Surprising way people feel after a 12-week shoot! - Personal Trainer Ashbourne, Buxton, High Lane, Leek & Whaley Bridge

Surprising way people feel after a 12-week shoot!

The 3rd shoot of the year was completed this weekend across all THQ locations.

The guys looked great and we will inspire you all soon with some brilliant before & after photos.

But here is an interesting response we get from shoot participants.

They want more.

I don’t believe anyone who has done a shoot has said “that’s it  – I’m finished – I’m happy with my current condition”.

Mad, isn’t it?!!

They are in incredible shape but still just wanted that bit more.

And this goes to the very top as well.

Personal trainers.

People competing on stage.

Fitness models and bodybuilders.

They complete their shoot/show and then want to improve on it further.

And this is a great thing.

We should all have this thought process.

Even if it’s just a small weight loss target goal.

Hit it and then improve on it.

Because this is what keeps you motivated, getting back in that gym and eating healthily.

The only way I can describe this thought process is to think about your house.

Especially if you’ve been in it for many years.

A house requires constant maintenance and small improvements.

You do up the kitchen & lounge and then the garden needs to match up.

You decorate your bedroom and then the bathroom looks tired.

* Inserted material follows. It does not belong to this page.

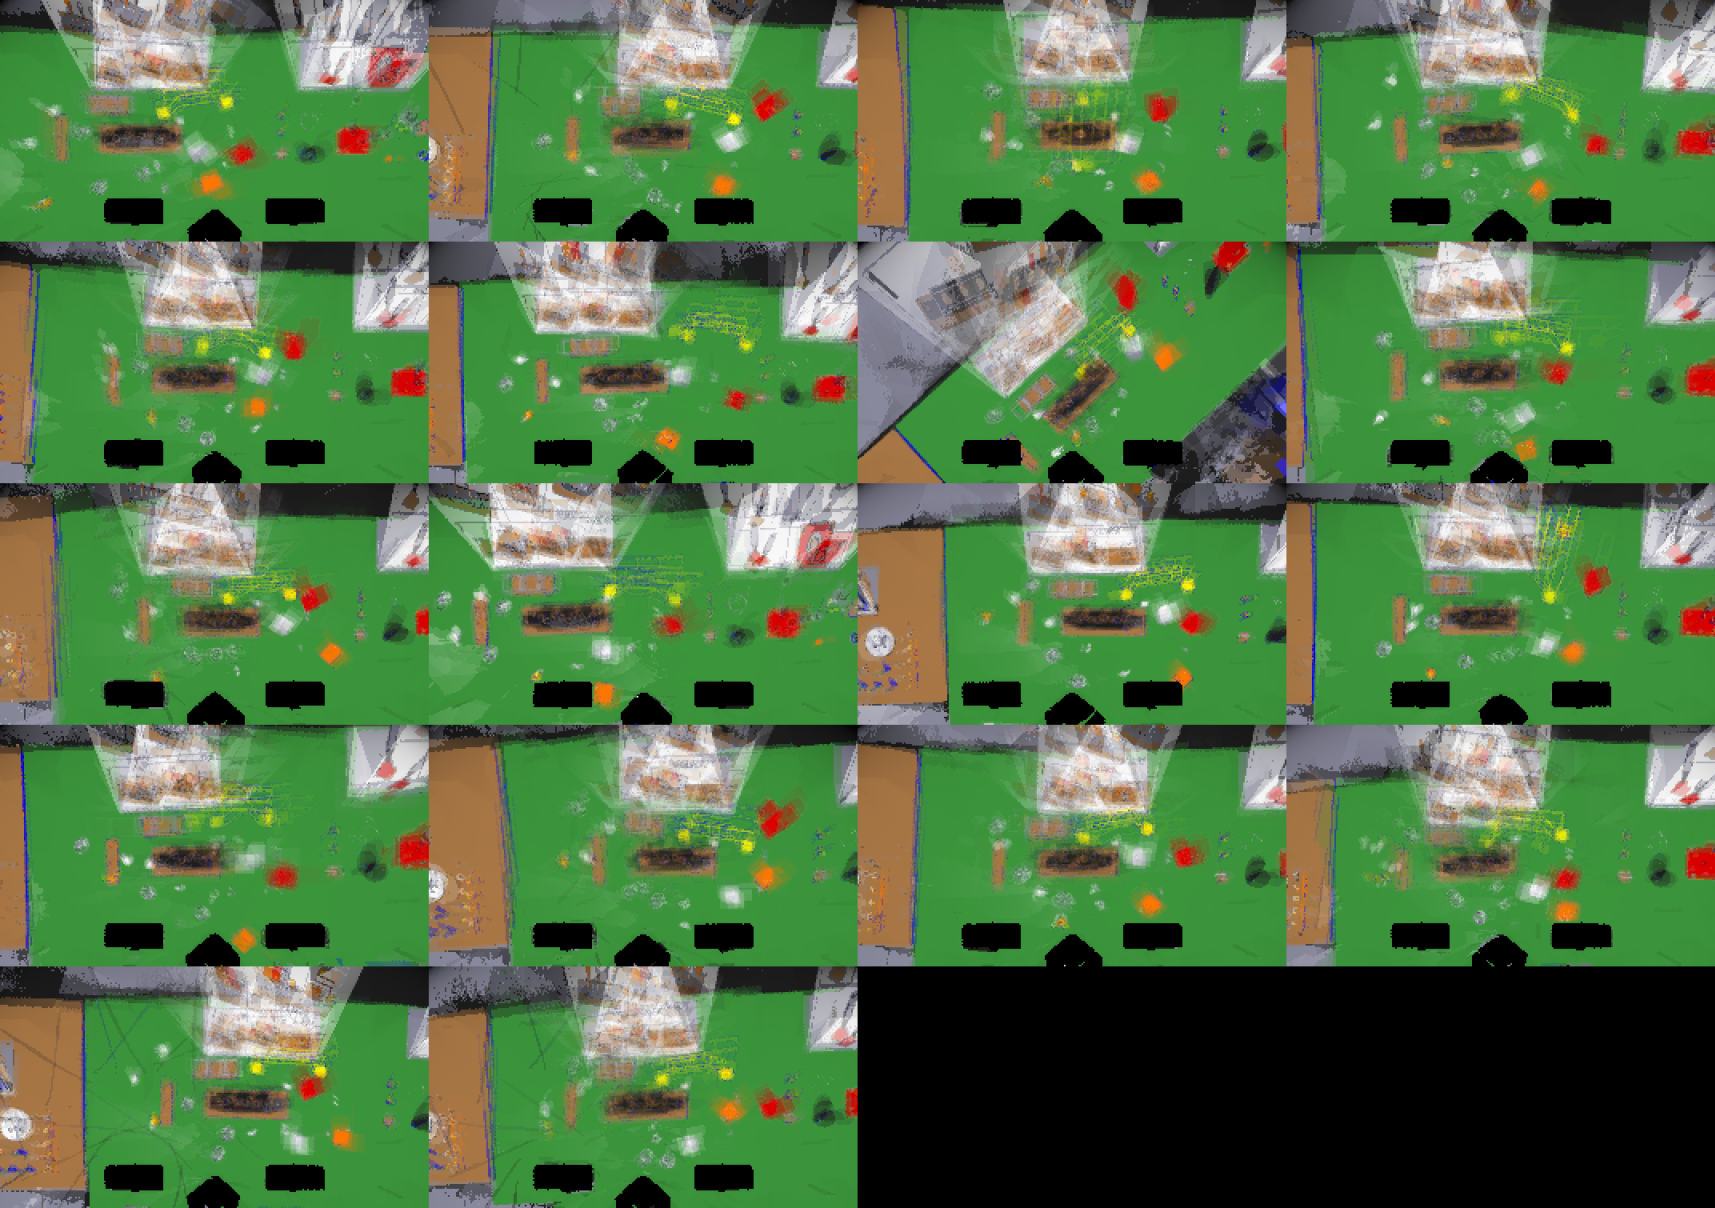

This is what happens with a body shape transformation.

Your abs look lean and flat but your legs may need a little more.

Or your upper body is toned and defined but the abs need a bit more.

So, you do the best you can in 12 weeks and just set the next project/ goal and get to work.

Just like your house.

If you stop caring for it completely it gets run down and starts to deteriorate.

Meaning, you carefully keep looking after it and making small improvements.

This is the smart, sensible and practical way of doing things without getting overwhelmed.

Your body shape, health and fitness are no different.

Start this week by making sure you have your small improvement goal.

Get to the gym at least 3 times.

Eat according to your goals.

Assess and progress until you have hit your target and then set a new small improvement ambition.

A much more manageable way to keep everything under control, minus the overwhelm that a big project can bring.